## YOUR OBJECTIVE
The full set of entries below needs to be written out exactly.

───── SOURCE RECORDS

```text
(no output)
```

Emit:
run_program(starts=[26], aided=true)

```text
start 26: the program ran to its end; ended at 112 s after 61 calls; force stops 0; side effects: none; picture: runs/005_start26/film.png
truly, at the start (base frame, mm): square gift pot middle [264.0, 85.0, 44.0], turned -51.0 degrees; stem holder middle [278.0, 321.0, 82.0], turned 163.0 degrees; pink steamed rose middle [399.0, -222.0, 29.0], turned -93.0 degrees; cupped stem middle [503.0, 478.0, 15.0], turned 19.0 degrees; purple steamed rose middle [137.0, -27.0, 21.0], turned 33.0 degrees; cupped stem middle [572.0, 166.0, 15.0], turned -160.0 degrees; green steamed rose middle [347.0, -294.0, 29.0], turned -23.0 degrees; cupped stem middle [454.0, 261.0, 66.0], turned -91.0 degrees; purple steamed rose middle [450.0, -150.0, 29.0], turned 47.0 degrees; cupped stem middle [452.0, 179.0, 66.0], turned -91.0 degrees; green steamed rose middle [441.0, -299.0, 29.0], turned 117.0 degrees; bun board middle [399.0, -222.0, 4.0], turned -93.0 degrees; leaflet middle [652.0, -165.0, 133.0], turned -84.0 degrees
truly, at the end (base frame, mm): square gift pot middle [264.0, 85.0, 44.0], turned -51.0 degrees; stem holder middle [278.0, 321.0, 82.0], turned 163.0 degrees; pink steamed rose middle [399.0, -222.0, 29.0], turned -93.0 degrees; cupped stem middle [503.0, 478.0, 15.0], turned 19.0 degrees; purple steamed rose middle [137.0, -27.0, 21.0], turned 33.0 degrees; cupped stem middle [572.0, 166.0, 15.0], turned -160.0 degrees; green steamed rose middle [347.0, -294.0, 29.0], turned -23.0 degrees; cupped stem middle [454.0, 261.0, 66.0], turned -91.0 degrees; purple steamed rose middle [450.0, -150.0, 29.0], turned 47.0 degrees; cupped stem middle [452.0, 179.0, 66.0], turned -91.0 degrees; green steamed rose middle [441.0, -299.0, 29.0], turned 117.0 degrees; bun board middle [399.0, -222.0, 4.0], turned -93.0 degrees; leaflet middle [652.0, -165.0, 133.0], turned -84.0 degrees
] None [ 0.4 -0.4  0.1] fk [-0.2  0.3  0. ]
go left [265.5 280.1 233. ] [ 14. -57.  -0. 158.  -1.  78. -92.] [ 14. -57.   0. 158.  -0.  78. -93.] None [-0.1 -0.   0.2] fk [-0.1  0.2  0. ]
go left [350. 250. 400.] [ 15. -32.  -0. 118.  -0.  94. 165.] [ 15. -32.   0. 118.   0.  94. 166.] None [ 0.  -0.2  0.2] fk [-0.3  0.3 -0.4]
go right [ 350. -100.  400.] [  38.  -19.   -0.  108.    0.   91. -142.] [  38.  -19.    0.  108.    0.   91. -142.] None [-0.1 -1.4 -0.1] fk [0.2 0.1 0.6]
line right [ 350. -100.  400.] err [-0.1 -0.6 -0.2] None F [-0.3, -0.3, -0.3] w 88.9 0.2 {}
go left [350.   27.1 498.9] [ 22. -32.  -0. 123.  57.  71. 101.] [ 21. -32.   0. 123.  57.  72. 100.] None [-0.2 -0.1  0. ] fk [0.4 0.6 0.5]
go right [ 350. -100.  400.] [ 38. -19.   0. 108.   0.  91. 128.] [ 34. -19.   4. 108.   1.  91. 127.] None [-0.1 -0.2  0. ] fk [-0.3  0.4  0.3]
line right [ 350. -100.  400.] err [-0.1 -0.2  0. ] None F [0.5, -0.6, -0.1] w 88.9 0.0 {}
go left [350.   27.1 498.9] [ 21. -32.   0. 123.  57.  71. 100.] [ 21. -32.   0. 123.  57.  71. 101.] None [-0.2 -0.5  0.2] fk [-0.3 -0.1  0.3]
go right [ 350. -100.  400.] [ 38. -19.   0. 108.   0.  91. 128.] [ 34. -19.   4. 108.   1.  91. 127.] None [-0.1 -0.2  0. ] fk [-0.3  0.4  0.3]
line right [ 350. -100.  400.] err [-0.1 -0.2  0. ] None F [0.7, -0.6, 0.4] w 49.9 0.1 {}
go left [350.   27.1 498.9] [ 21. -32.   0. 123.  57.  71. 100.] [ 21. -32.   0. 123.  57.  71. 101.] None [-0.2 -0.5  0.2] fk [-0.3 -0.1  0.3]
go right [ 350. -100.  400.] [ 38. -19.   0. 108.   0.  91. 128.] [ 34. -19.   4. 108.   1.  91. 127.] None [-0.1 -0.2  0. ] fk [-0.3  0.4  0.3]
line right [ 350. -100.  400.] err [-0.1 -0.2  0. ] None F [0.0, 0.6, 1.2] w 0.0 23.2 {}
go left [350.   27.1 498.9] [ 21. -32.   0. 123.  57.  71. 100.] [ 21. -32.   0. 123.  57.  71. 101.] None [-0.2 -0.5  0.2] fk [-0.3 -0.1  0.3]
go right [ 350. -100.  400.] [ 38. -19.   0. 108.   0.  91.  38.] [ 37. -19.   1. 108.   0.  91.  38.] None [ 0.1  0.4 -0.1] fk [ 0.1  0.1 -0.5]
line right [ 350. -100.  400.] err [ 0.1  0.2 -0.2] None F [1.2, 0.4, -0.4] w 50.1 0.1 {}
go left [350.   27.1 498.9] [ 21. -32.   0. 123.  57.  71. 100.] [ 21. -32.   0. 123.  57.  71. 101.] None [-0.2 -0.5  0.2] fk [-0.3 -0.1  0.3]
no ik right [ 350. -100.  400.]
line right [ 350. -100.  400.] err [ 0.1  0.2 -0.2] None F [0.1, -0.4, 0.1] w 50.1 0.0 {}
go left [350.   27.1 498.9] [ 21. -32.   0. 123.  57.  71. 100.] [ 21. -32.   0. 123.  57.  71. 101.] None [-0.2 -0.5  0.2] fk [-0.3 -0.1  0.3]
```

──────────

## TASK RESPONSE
```text
(no output)
```

Emit:
run_program(starts=[26], aided=true)

```text
start 26: the program ran to its end; ended at 112 s after 61 calls; force stops 0; side effects: none; picture: runs/005_start26/film.png
truly, at the start (base frame, mm): square gift pot middle [264.0, 85.0, 44.0], turned -51.0 degrees; stem holder middle [278.0, 321.0, 82.0], turned 163.0 degrees; pink steamed rose middle [399.0, -222.0, 29.0], turned -93.0 degrees; cupped stem middle [503.0, 478.0, 15.0], turned 19.0 degrees; purple steamed rose middle [137.0, -27.0, 21.0], turned 33.0 degrees; cupped stem middle [572.0, 166.0, 15.0], turned -160.0 degrees; green steamed rose middle [347.0, -294.0, 29.0], turned -23.0 degrees; cupped stem middle [454.0, 261.0, 66.0], turned -91.0 degrees; purple steamed rose middle [450.0, -150.0, 29.0], turned 47.0 degrees; cupped stem middle [452.0, 179.0, 66.0], turned -91.0 degrees; green steamed rose middle [441.0, -299.0, 29.0], turned 117.0 degrees; bun board middle [399.0, -222.0, 4.0], turned -93.0 degrees; leaflet middle [652.0, -165.0, 133.0], turned -84.0 degrees
truly, at the end (base frame, mm): square gift pot middle [264.0, 85.0, 44.0], turned -51.0 degrees; stem holder middle [278.0, 321.0, 82.0], turned 163.0 degrees; pink steamed rose middle [399.0, -222.0, 29.0], turned -93.0 degrees; cupped stem middle [503.0, 478.0, 15.0], turned 19.0 degrees; purple steamed rose middle [137.0, -27.0, 21.0], turned 33.0 degrees; cupped stem middle [572.0, 166.0, 15.0], turned -160.0 degrees; green steamed rose middle [347.0, -294.0, 29.0], turned -23.0 degrees; cupped stem middle [454.0, 261.0, 66.0], turned -91.0 degrees; purple steamed rose middle [450.0, -150.0, 29.0], turned 47.0 degrees; cupped stem middle [452.0, 179.0, 66.0], turned -91.0 degrees; green steamed rose middle [441.0, -299.0, 29.0], turned 117.0 degrees; bun board middle [399.0, -222.0, 4.0], turned -93.0 degrees; leaflet middle [652.0, -165.0, 133.0], turned -84.0 degrees
] None [ 0.4 -0.4  0.1] fk [-0.2  0.3  0. ]
go left [265.5 280.1 233. ] [ 14. -57.  -0. 158.  -1.  78. -92.] [ 14. -57.   0. 158.  -0.  78. -93.] None [-0.1 -0.   0.2] fk [-0.1  0.2  0. ]
go left [350. 250. 400.] [ 15. -32.  -0. 118.  -0.  94. 165.] [ 15. -32.   0. 118.   0.  94. 166.] None [ 0.  -0.2  0.2] fk [-0.3  0.3 -0.4]
go right [ 350. -100.  400.] [  38.  -19.   -0.  108.    0.   91. -142.] [  38.  -19.    0.  108.    0.   91. -142.] None [-0.1 -1.4 -0.1] fk [0.2 0.1 0.6]
line right [ 350. -100.  400.] err [-0.1 -0.6 -0.2] None F [-0.3, -0.3, -0.3] w 88.9 0.2 {}
go left [350.   27.1 498.9] [ 22. -32.  -0. 123.  57.  71. 101.] [ 21. -32.   0. 123.  57.  72. 100.] None [-0.2 -0.1  0. ] fk [0.4 0.6 0.5]
go right [ 350. -100.  400.] [ 38. -19.   0. 108.   0.  91. 128.] [ 34. -19.   4. 108.   1.  91. 127.] None [-0.1 -0.2  0. ] fk [-0.3  0.4  0.3]
line right [ 350. -100.  400.] err [-0.1 -0.2  0. ] None F [0.5, -0.6, -0.1] w 88.9 0.0 {}
go left [350.   27.1 498.9] [ 21. -32.   0. 123.  57.  71. 100.] [ 21. -32.   0. 123.  57.  71. 101.] None [-0.2 -0.5  0.2] fk [-0.3 -0.1  0.3]
go right [ 350. -100.  400.] [ 38. -19.   0. 108.   0.  91. 128.] [ 34. -19.   4. 108.   1.  91. 127.] None [-0.1 -0.2  0. ] fk [-0.3  0.4  0.3]
line right [ 350. -100.  400.] err [-0.1 -0.2  0. ] None F [0.7, -0.6, 0.4] w 49.9 0.1 {}
go left [350.   27.1 498.9] [ 21. -32.   0. 123.  57.  71. 100.] [ 21. -32.   0. 123.  57.  71. 101.] None [-0.2 -0.5  0.2] fk [-0.3 -0.1  0.3]
go right [ 350. -100.  400.] [ 38. -19.   0. 108.   0.  91. 128.] [ 34. -19.   4. 108.   1.  91. 127.] None [-0.1 -0.2  0. ] fk [-0.3  0.4  0.3]
line right [ 350. -100.  400.] err [-0.1 -0.2  0. ] None F [0.0, 0.6, 1.2] w 0.0 23.2 {}
go left [350.   27.1 498.9] [ 21. -32.   0. 123.  57.  71. 100.] [ 21. -32.   0. 123.  57.  71. 101.] None [-0.2 -0.5  0.2] fk [-0.3 -0.1  0.3]
go right [ 350. -100.  400.] [ 38. -19.   0. 108.   0.  91.  38.] [ 37. -19.   1. 108.   0.  91.  38.] None [ 0.1  0.4 -0.1] fk [ 0.1  0.1 -0.5]
line right [ 350. -100.  400.] err [ 0.1  0.2 -0.2] None F [1.2, 0.4, -0.4] w 50.1 0.1 {}
go left [350.   27.1 498.9] [ 21. -32.   0. 123.  57.  71. 100.] [ 21. -32.   0. 123.  57.  71. 101.] None [-0.2 -0.5  0.2] fk [-0.3 -0.1  0.3]
no ik right [ 350. -100.  400.]
line right [ 350. -100.  400.] err [ 0.1  0.2 -0.2] None F [0.1, -0.4, 0.1] w 50.1 0.0 {}
go left [350.   27.1 498.9] [ 21. -32.   0. 123.  57.  71. 100.] [ 21. -32.   0. 123.  57.  71. 101.] None [-0.2 -0.5  0.2] fk [-0.3 -0.1  0.3]
```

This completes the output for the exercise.